Thankfully, another shopper started towards her from the other end of the store and she snapped out of it. “Excuse me,” she said as she moved and went about her business.
At least she was polite enough to say “excuse me”.
Checking out is always a challenge when you have too many items for either the express line or the self checkout machines. I ended up behind a young family as they were completing the process. My cart was pretty full and I noticed the checkout guy glance over and sigh. I certainly didn’t envy him, but was fully prepared to lend a hand with bagging.
Behind me came a middle-aged woman with her teenage son, their cart just as full as my own. I smiled casually and went back to minding my own business. Out of the corner of my eye, I caught the woman comparing our grocery loads and then shooting me the stink eye as she made some comment to her son. Although I couldn’t hear her, I knew what she was saying.
“This jackass could let us go first. He has more items.”

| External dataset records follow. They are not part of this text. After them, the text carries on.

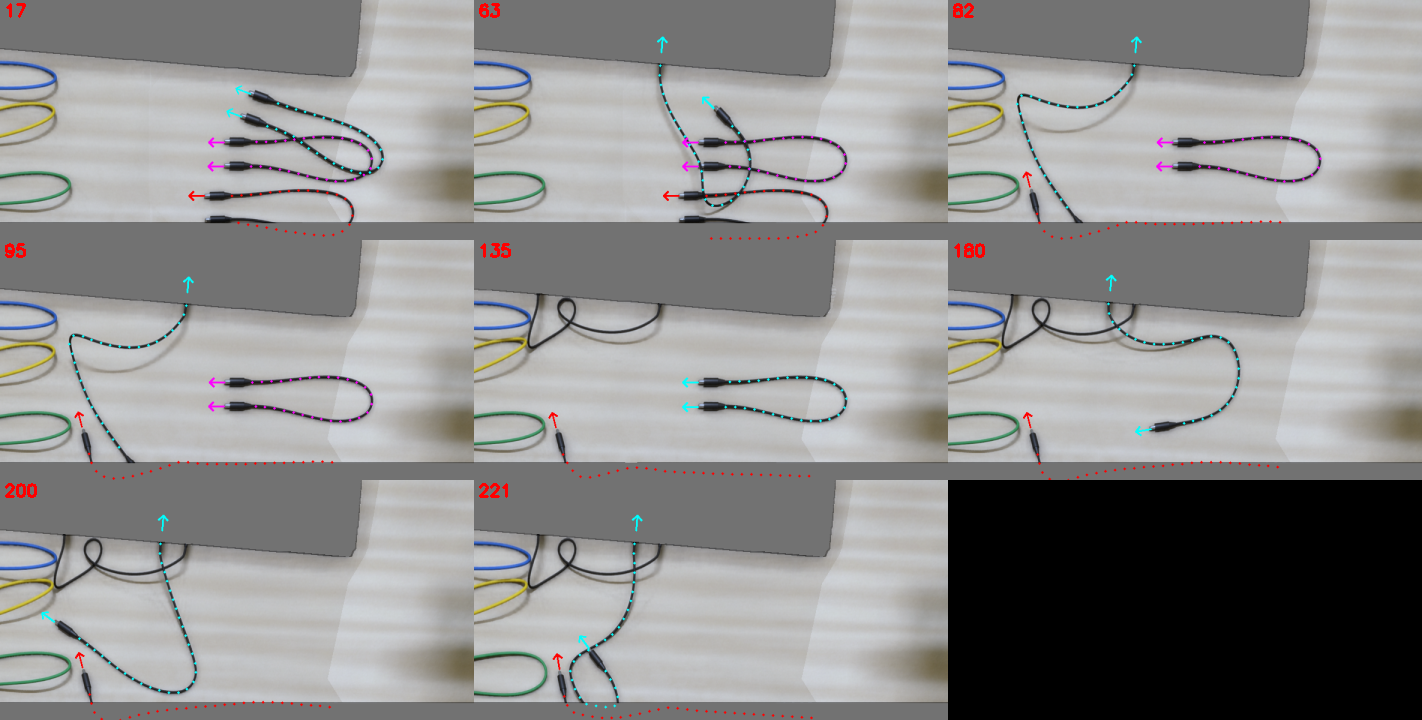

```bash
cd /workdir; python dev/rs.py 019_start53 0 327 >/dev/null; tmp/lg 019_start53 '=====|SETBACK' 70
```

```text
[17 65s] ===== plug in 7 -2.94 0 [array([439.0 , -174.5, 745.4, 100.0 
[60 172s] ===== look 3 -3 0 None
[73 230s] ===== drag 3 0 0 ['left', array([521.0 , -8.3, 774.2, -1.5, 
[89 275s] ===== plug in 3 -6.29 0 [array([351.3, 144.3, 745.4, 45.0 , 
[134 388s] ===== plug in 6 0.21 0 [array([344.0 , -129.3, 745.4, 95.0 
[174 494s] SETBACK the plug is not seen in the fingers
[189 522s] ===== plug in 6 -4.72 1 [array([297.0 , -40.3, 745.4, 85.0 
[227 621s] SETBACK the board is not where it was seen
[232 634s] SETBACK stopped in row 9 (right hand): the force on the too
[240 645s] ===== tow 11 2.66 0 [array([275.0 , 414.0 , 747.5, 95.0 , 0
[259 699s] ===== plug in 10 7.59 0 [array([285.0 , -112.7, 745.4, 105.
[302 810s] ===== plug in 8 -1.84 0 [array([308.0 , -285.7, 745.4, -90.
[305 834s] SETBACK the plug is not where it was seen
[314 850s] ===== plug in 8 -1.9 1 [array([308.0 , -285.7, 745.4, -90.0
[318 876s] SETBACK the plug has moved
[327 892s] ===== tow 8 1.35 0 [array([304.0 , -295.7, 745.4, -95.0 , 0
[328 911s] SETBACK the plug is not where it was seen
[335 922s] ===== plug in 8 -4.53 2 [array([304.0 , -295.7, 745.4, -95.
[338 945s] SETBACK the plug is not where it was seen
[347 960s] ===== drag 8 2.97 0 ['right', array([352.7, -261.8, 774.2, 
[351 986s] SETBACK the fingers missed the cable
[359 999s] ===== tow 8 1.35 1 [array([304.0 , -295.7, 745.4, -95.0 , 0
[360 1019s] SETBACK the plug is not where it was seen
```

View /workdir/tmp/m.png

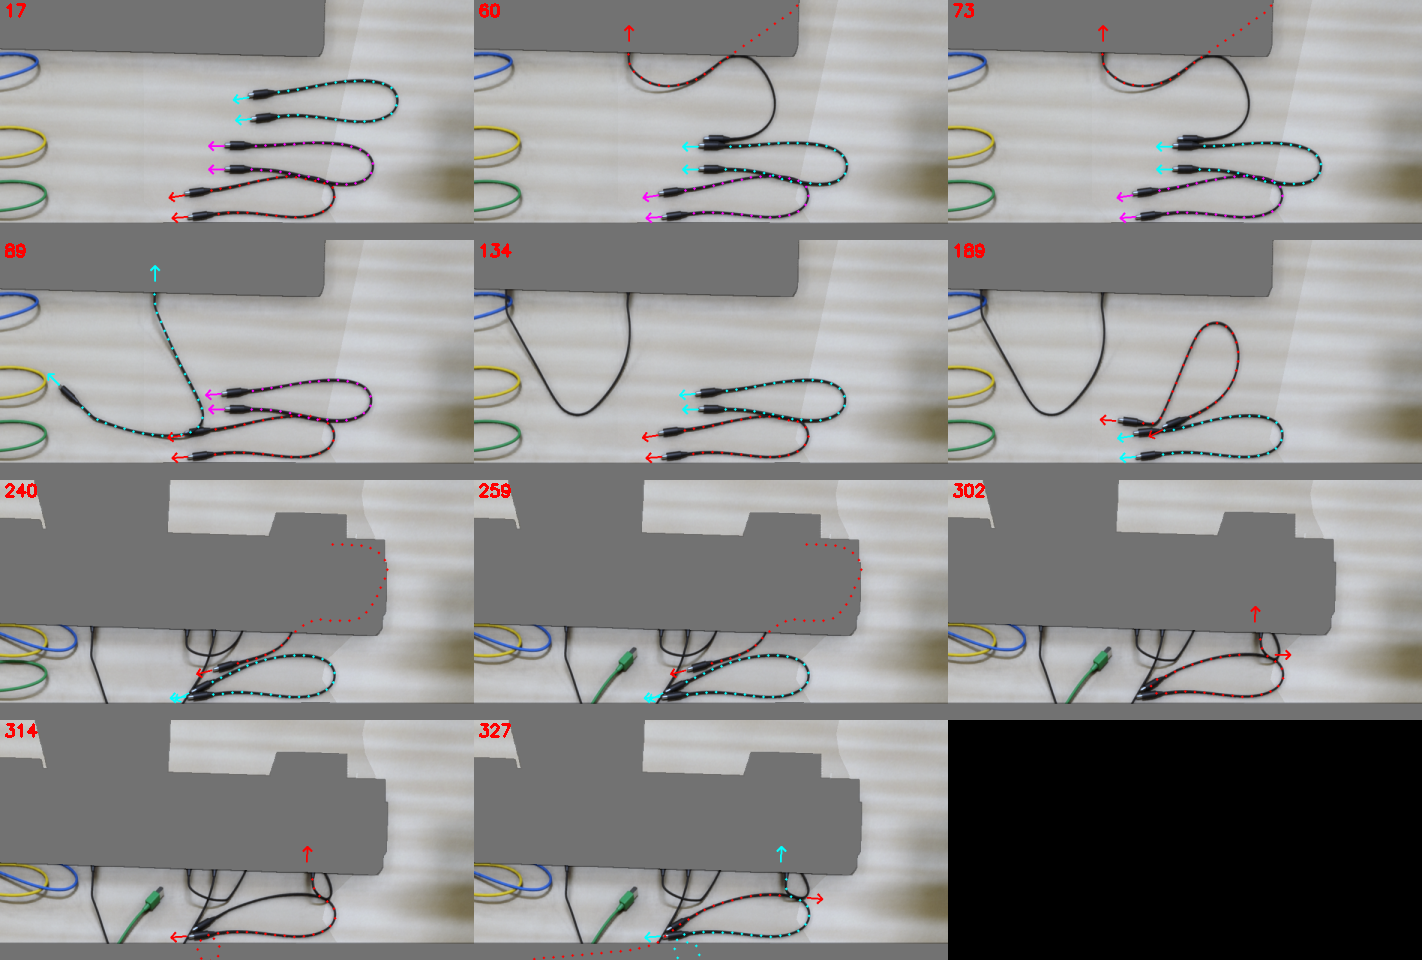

Of course, I didn’t acknowledge her stink eye or even glance back in her direction—unless you count the sarcastic smile I shot her as I was leaving with my freshly bagged groceries.
Get Out Alive
The grocery store parking lot is another wonder of complete stupidity and frustration. Shoppers roll in and out of the store’s many entrances all day long, yet drivers still cruise past as if they’re late for work. Then there are the idiots who decide that out of all the available parking spots, yours is the one they want. They sit there with their turn signal on, blocking traffic and quietly cursing you for having the audacity to load your groceries into the car.
And don’t get me started on the people who decide ten feet is too far to walk to roll their cart to the bin. Instead, they leave it abandoned in an empty spot or worse, they roll it out of the way and pay no mind when it bangs into the side of your car.
Perhaps it’s unfair for me to judge or dislike people who behave this way. After all, I’m sure that I do things that annoy others, too. I’m certain I annoyed that woman in the checkout line, even though some of it was intentional on my part.
All I’m saying is this: When in public, please remember to be courteous to the people around you. I’ll try and do my part in the hope that future grocery store trips might be more pleasant for us all.